When viewing hosting, you have three different options:
- Shared Hosting
- VPS Hosting
- Dedicated server
Shared hosting is the cheapest option and you can often get it for around five dollars per month. While this is fine for low-traffic sites, shared hosting struggles to keep up with traffic spikes and high-volume sites. And it is possible for your site to be affected by traffic spikes from other sites using the same server.
With shared hosting, you share certain resources such as CPU, disk space, and RAM with other sites hosted on the same server. Speed Up Your Website.
With VPS hosting, you still share a server with other sites, but you have your own dedicated portion of the server’s resources. This is a good option.
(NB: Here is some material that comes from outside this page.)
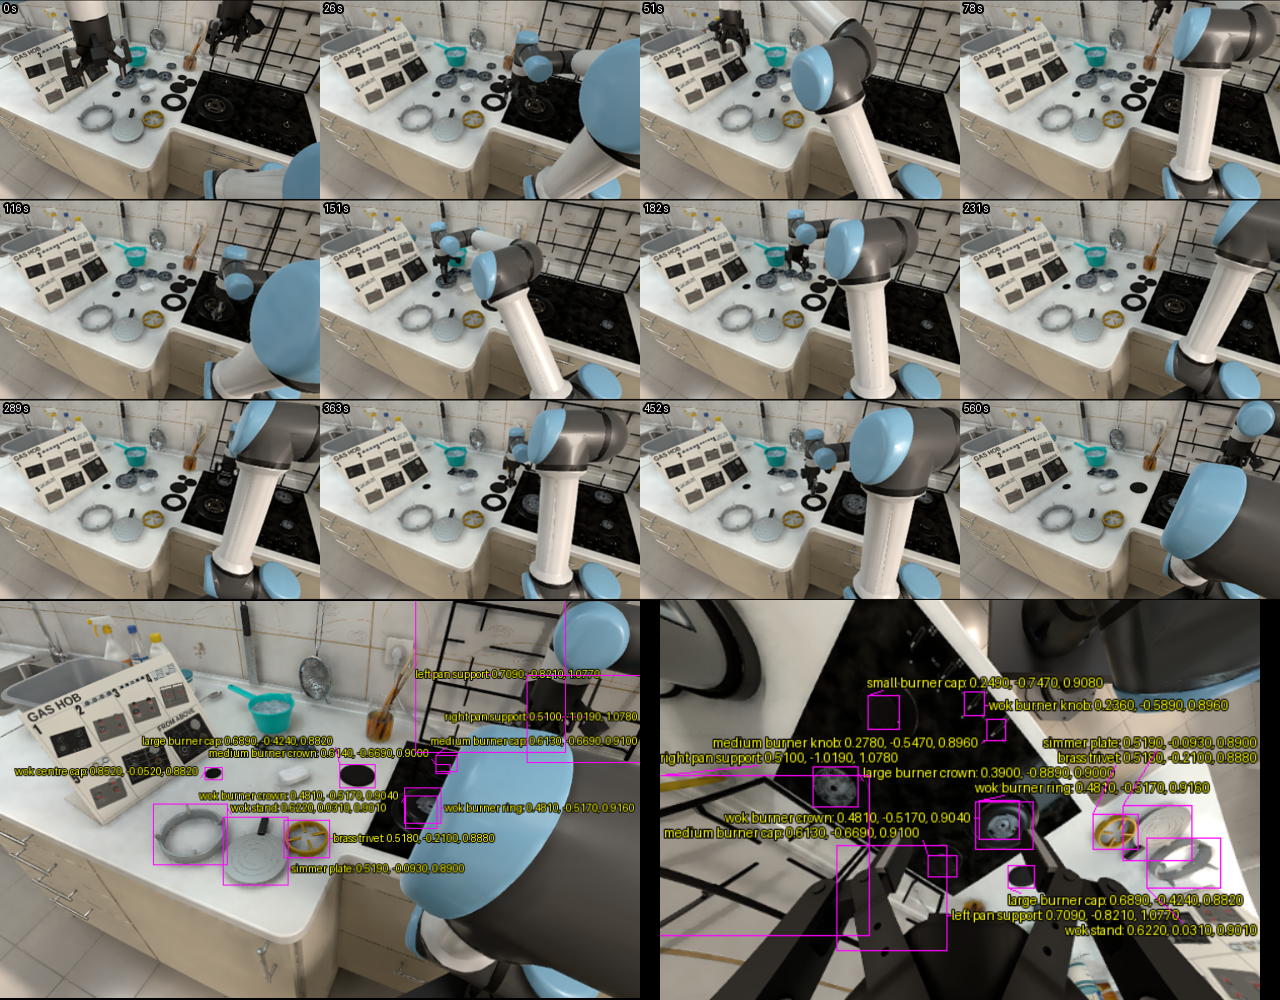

This protects your site from everything else on your server without the necessary costs for dedicated hosting.
11. Enable browser caching
When you visit a website, the elements on the page you visit are stored in cache or temporary storage on your hard drive.
This means that the next time you visit the site, your browser can load the page without sending another HTTP request to the server.
Here’s how Teny Theurer, formerly of Yahoo, explains:
12. Reduce image size
Images can play a major role in the speed of your site. They are often very large files, which can slow down the page load time.
But removing them altogether is not an option.
Consider this: the average eCommerce website conversion hovers around 1-3%
But for some sites that number could go up to 5 percent, such as Natomounts – which sees an average conversion rate around five percent, with about 85% of those conversions on mobile.
One of the best ways to achieve your conversion rate at this level involves lots of supporting product images. In a survey, 66% of consumers said they wanted to see at least three product photos before purchasing.
This means that if you want to run a successful eCommerce site, images are absolutely essential.
This also means that image compression is important – and whether or not your site includes an eCommerce store.
You can see how a big effect image is made on any of your pages with a tool like Phatt. Run the page speed test, then look for “Content-Type Requests”.
In this example, you can see that pictures make up more than 40% of the content on the page.
13. Use CDN
Beyond the server hosting your site, you can also use other networks of servers to reduce load time for your visitors.
When your site is hosted on a server, each user who visits it sends a request to the same server.
This means that when your site experiences a high level of traffic, the time it takes to process each request slows down the load time for all of them.
When you consider that high-traffic time typically presents a ton of growth potential for your business, this is far from ideal.
Also, for users who are physically far away from your server, the load time is longer because the information has more distance to travel – even when you are not experiencing a lot of traffic.
A CDN, or content delivery network, can help you eliminate these problems. Speed Up Your Website
With a CDN, you cache your site on a global network of servers. When a user’s browser requests files from your site, that request is routed to the nearest server.
For example, suppose your parent server is in California but uses a CDN to host files globally. Your network might look like this: Speed Up Your Website.